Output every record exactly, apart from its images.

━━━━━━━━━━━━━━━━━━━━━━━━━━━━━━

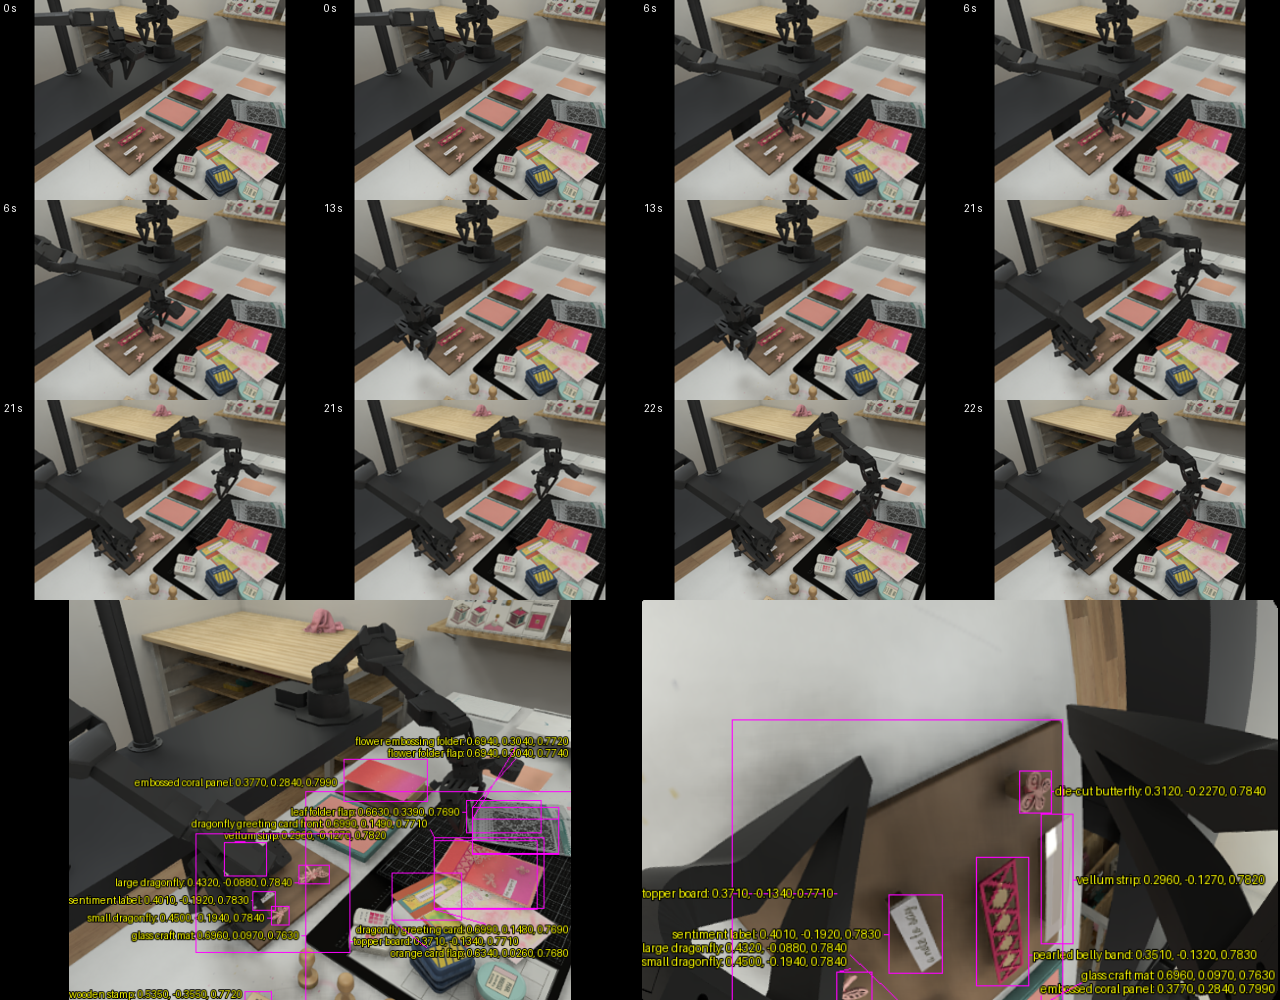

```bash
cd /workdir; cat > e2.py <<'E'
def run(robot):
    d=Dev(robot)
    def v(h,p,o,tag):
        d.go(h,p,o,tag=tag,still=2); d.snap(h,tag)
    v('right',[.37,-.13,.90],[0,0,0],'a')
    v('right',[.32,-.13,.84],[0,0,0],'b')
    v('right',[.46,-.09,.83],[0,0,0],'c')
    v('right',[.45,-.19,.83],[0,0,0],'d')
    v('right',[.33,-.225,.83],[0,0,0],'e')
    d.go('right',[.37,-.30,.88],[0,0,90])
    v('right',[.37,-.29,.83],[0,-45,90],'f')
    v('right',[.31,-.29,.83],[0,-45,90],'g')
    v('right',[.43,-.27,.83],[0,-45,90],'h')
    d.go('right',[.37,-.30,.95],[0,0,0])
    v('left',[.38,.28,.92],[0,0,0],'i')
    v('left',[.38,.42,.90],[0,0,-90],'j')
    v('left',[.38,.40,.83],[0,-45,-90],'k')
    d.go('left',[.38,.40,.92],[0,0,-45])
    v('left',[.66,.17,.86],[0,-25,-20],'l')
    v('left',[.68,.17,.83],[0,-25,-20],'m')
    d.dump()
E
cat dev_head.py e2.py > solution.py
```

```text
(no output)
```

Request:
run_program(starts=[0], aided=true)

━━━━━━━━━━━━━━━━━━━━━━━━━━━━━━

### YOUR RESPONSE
```bash
cd /workdir; cat > e2.py <<'E'
def run(robot):
    d=Dev(robot)
    def v(h,p,o,tag):
        d.go(h,p,o,tag=tag,still=2); d.snap(h,tag)
    v('right',[.37,-.13,.90],[0,0,0],'a')
    v('right',[.32,-.13,.84],[0,0,0],'b')
    v('right',[.46,-.09,.83],[0,0,0],'c')
    v('right',[.45,-.19,.83],[0,0,0],'d')
    v('right',[.33,-.225,.83],[0,0,0],'e')
    d.go('right',[.37,-.30,.88],[0,0,90])
    v('right',[.37,-.29,.83],[0,-45,90],'f')
    v('right',[.31,-.29,.83],[0,-45,90],'g')
    v('right',[.43,-.27,.83],[0,-45,90],'h')
    d.go('right',[.37,-.30,.95],[0,0,0])
    v('left',[.38,.28,.92],[0,0,0],'i')
    v('left',[.38,.42,.90],[0,0,-90],'j')
    v('left',[.38,.40,.83],[0,-45,-90],'k')
    d.go('left',[.38,.40,.92],[0,0,-45])
    v('left',[.66,.17,.86],[0,-25,-20],'l')
    v('left',[.68,.17,.83],[0,-25,-20],'m')
    d.dump()
E
cat dev_head.py e2.py > solution.py
```

```text
(no output)
```

Request:
run_program(starts=[0], aided=true)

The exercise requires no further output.